The ans is
n(n -1)
The no. of ways in which n distinct balls can be put into n distinct boxes so that exactly one box remains empty...is???
yes i have made a mistake..
there will be inclusion exclusion here...
we could also try reccursion ..
let me try and give the answer.
According to me
1) We consider there is only one box with a extra storage. Therefore there will be n! ways to adjust the balls.
2) Now we consider there will be n-1 such boxes.

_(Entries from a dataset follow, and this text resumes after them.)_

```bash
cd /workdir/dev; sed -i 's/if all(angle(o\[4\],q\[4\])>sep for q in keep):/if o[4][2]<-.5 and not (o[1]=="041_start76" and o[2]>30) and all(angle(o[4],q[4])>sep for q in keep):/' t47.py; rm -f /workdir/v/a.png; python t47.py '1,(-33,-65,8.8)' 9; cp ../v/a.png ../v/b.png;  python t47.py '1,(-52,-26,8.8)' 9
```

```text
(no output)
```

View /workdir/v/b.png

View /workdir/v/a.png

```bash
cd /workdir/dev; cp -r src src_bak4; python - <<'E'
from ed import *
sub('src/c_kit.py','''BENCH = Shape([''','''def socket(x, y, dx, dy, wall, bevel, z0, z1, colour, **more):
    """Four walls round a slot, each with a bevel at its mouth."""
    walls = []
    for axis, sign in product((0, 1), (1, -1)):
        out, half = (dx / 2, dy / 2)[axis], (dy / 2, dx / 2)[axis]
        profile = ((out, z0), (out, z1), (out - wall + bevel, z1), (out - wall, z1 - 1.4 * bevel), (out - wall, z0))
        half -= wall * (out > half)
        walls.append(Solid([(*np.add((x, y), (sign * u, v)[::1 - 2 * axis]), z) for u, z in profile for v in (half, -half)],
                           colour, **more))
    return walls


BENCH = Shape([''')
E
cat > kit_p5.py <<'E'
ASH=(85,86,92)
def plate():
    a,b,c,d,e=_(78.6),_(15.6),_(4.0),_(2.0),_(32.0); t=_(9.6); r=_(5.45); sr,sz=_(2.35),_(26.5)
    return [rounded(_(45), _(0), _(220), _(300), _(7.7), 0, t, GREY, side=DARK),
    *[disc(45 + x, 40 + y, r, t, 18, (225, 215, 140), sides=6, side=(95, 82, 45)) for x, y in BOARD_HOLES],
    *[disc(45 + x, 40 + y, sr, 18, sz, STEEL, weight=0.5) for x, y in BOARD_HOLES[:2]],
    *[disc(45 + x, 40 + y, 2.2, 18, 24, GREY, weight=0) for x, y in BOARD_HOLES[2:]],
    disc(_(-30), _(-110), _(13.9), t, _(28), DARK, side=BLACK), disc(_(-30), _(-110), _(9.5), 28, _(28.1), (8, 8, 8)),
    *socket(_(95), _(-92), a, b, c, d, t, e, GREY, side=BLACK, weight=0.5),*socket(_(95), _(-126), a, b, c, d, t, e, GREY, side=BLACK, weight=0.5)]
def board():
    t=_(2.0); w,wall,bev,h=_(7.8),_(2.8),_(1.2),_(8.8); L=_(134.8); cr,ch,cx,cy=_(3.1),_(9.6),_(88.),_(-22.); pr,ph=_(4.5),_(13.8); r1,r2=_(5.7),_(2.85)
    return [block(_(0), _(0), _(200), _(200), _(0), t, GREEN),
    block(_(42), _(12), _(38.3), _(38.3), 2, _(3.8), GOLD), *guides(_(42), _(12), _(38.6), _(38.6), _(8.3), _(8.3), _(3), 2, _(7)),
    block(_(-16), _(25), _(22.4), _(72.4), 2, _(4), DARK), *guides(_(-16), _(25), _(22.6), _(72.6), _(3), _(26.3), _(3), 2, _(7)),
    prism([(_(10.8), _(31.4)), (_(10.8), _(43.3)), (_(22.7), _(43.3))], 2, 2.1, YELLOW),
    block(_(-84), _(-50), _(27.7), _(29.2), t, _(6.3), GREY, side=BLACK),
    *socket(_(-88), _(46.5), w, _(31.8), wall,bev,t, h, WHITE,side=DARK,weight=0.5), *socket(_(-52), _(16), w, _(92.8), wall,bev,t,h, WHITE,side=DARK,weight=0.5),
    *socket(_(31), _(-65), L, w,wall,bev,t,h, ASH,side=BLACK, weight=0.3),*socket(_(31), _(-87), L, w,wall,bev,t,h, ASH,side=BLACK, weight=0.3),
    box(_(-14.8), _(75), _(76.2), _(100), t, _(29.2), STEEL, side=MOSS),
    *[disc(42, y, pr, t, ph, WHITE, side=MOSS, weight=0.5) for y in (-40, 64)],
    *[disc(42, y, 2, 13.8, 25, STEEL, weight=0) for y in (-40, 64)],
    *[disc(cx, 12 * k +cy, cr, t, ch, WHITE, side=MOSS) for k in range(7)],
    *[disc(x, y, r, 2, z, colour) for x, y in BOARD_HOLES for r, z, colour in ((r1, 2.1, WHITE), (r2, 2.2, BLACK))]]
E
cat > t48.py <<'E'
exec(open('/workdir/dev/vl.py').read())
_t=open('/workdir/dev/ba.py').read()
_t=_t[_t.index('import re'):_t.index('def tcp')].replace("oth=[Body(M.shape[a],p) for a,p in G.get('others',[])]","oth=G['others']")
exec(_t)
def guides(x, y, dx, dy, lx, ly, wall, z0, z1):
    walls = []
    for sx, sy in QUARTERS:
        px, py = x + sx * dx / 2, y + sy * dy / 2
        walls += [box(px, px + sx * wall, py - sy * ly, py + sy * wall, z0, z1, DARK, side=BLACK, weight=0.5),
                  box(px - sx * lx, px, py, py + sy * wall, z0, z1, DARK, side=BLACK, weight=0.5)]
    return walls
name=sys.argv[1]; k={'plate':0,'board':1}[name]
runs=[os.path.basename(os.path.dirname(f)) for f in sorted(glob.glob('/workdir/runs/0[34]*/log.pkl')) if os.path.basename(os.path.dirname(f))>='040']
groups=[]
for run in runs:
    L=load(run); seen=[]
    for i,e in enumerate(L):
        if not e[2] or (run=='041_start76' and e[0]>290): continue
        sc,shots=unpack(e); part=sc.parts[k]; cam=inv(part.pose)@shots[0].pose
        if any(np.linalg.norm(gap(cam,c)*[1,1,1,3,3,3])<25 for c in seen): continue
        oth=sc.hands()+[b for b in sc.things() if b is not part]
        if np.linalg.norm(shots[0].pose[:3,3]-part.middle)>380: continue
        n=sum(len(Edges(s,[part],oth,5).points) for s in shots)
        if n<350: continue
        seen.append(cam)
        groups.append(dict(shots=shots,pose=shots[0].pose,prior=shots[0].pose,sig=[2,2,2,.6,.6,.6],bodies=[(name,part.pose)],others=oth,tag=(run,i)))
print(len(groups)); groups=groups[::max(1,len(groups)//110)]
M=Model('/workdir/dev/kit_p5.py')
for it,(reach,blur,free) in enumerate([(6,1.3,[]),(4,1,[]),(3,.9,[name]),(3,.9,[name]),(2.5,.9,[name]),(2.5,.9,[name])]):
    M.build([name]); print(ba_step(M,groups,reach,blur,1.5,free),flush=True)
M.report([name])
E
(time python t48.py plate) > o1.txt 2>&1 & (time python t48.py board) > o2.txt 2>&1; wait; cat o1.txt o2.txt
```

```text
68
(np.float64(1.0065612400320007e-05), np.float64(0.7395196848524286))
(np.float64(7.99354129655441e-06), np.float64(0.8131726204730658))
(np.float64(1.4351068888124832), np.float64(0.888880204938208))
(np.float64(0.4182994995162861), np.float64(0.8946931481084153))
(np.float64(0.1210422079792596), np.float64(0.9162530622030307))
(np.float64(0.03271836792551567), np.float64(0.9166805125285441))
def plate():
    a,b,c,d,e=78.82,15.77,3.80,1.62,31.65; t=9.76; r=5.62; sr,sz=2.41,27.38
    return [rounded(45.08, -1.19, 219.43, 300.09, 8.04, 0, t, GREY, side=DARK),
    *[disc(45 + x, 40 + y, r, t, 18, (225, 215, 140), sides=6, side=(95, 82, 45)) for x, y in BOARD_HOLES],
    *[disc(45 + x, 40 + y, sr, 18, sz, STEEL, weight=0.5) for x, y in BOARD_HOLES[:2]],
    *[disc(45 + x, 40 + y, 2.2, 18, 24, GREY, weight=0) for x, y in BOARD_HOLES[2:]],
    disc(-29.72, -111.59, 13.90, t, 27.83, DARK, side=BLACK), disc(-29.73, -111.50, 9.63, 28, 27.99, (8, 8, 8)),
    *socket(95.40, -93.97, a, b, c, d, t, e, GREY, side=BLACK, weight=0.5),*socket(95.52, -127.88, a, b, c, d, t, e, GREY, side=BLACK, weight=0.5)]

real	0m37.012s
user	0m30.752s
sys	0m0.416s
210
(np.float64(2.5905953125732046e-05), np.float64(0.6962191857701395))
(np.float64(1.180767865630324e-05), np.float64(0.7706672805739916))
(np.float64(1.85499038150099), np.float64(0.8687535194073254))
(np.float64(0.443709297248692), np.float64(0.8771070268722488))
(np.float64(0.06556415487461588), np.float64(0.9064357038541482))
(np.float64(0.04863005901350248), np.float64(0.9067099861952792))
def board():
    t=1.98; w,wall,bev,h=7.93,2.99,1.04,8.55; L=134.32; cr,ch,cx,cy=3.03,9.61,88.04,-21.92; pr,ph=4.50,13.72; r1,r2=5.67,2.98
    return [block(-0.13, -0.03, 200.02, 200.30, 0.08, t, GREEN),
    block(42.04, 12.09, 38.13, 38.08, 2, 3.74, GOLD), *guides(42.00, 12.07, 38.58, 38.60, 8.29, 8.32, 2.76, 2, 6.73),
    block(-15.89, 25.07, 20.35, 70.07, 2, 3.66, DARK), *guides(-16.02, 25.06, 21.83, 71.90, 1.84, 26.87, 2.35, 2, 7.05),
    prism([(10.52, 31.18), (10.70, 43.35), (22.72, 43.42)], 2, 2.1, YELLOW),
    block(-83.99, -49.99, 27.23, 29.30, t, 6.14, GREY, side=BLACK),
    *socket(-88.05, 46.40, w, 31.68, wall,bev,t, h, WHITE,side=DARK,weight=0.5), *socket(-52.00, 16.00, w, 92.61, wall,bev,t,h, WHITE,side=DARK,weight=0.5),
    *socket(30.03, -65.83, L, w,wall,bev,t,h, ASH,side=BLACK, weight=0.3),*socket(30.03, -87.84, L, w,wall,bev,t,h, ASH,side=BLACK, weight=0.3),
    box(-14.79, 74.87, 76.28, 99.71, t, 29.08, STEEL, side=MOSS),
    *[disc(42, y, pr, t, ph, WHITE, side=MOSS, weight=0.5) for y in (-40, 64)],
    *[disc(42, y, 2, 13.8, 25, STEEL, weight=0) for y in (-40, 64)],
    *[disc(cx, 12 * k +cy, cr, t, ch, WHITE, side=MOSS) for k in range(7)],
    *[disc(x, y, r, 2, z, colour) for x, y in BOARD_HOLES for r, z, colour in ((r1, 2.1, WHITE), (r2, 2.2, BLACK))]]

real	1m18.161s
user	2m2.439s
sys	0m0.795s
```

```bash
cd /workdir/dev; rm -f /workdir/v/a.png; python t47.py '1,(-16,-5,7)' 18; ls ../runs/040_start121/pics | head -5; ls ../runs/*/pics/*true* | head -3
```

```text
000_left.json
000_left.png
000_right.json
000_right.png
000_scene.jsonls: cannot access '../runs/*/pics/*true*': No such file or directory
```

Therefore the no. of ways will be n!(n-1).
3)Now above we consider only a particular box to be empty . but there are n boxes. Therefore the no. of ways is n!n(n-1).
Pls tell me if i am rite?
For n = 2 There are 4 ways . It is true practically and by the formula.
Even for n=3, There are 36 ways. Practically and by the formula
Method:
Chose the cell that will be empty: n ways
Chose the 2 balls that will go together: nC2
Arrange them in n-1 cells: (n-1)!
Cheers [6]
the actual language in the book is....
The number of ways in which 4 distinct balls can be put into 4 boxes lebelled a,b,c,d so that exactly one box remains empty is....
the ans given is 144
i also got 72...like bhaiyaa...
n ways of selecting the one empty box...n-1 ways of selecting the box thta has the extra ball..nC2 ways of selecting the two balls to go into the box containing the extra ball...and (n-2)! ways of arranging the rest of the n-2 balls...that makes it n(n-1)!nC2...and F(4)=144...cheers!!